Негромкий смешок. Плеснувшая в лицо вода. Ритт судорожно запрокинул голову, жадно ловя сбегающие по губам капли. Темную фигуру у стены он заметил за миг до полной темноты, когда бросившийся из-за двери свет факела лег косым лучом.
Nam etsi ambulavero in medio umbrae mortis, non timebo mala, quoniam tu mecum es…2
– Шесс…
Гулкая тишина каменного мешка обостряет звуки, но чтобы услышать чужое дыхание, ему приходится затаить своё.
Ничего.
Лишь надрывный стук сердца. Собственного сердца.
– Шесс, брось… Сдохнуть за меня – будет твоим самым идиотским поступком.
Virga tua, et baculus tuus, ipsa me consolata sunt…3
– Гля, еще не сдох! И чем их там в своей Инквизиции пичкают, что даже щенки у них такие живучие?

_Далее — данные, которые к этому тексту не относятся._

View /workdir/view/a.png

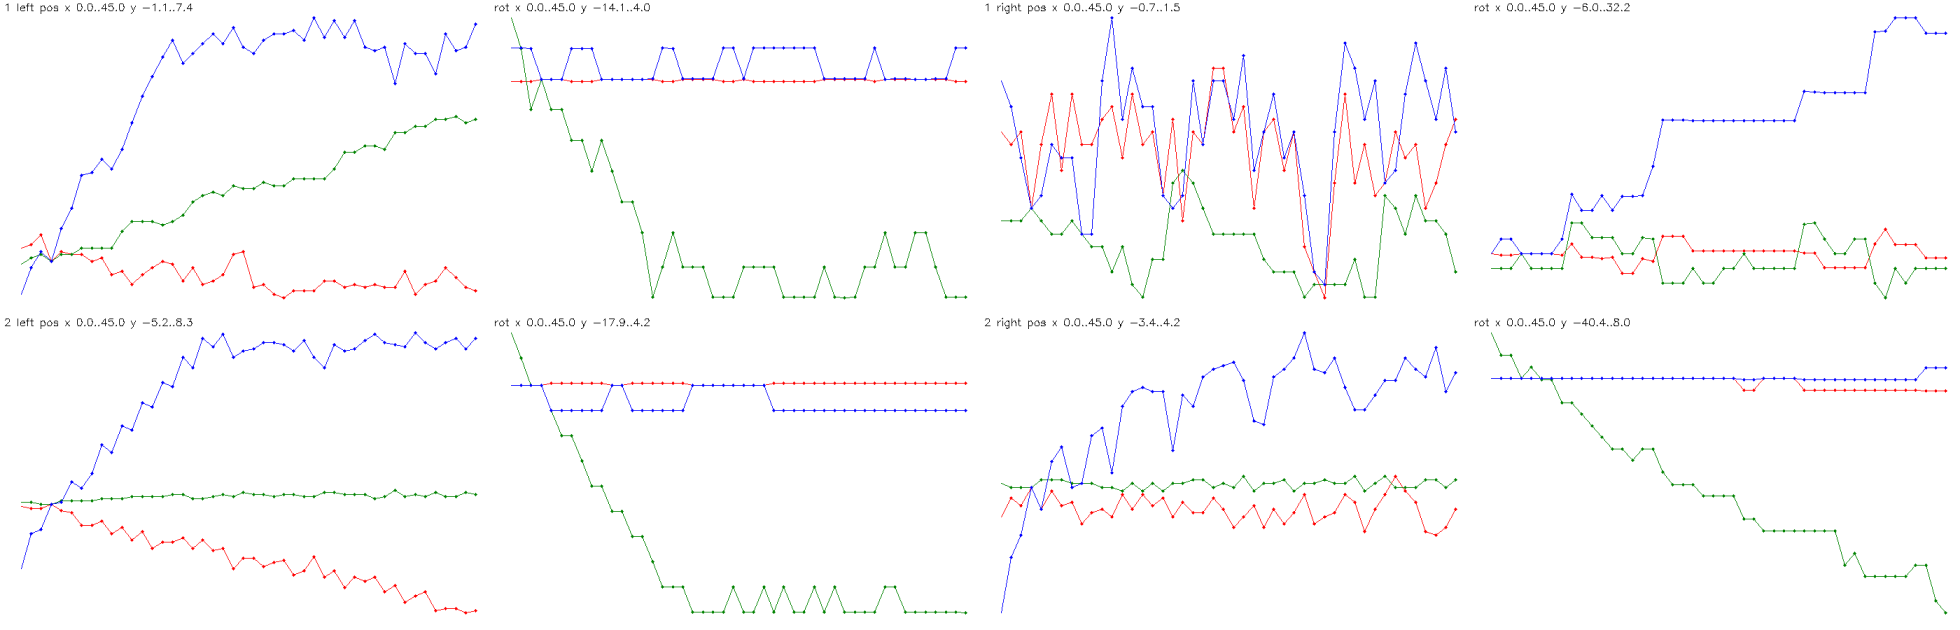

Ритт наблюдал за наемниками из-под ресниц, чутко прислушиваясь к разговору. То была уже другая двойка; значит, сменились. Эти водой в лицо плескать не стали, поднесли кружку к губам, хотя и отняли спустя пару глотков.
– Гантер ставил золотой, что пацан ночь не протянет… Однако ж, смотри, как жить хочет – уже сутки прошли, а он еще дышит.
– Не, в этот раз к утру точно подохнет, даю два золотых.
– Ну-ну. Поглядим.
Parasti in conspectu meo mensam: adversus eos qui tribulant me. Impinguasti in oleo caput meum: et calix meus inebrians quam praeclarus est...4
– Я был не прав…
Холод стены у затылка; невозможность пошевелиться изводит мышцы, по телу изредка пробегает зябкая дрожь, отзывающаяся на сырую близость влажного камня. Кожу лица слева стягивает корка запекшейся крови, но боль уже притихла – пульсирует тихо-тихо где-то в глубине, чуть отдаваясь в глазницу.
Он слепо смотрит в темноту. Ждет, когда оттуда раздастся хриплое, едва слышное дыхание, и тогда начинает говорить. Негромко, делая длинные паузы, чтобы снова подчинить себе саднящее от жажды горло.
– Не принимал, не слушал, не верил. Бесился от тупой покорности, срывался на внезапную самостоятельность; сам не знал, чего хотел и требовал. Просто делал всё, чтобы доказать ходившей за спиной смерти, что она единственная может стоять у моего плеча.
Тишина, наполненная редким стуком капель. На этот раз дыхания он не дождался, сцепил зубы, выдохнул с упрямой убежденностью:
– Ты же не по зубам этой костлявой суке. Хватит с неё и той смерти. Давай, Шесс, живи. Мне еще возвращать тебе долг.
Будет ли хоть что-то за стенами этой камеры, Ритт не думал. Как не думал и о том, что смысла в том, что волчонок выживет сейчас, не существовало.
Ведь какая разница когда? Исход для них обоих был одинаков.
1 Господь – Пастырь мой, я ни в чем не буду нуждаться... (лат.)
2 Если я пойду и долиною смертной тени, не убоюсь зла, потому что Ты со мной… (лат.)
3 Твой жезл и Твой посох – они успокаивают меня… (лат.)
4 Ты приготовил предо мною трапезу в виду врагов моих; умастил елеем голову мою; чаша моя преисполнена… (лат.)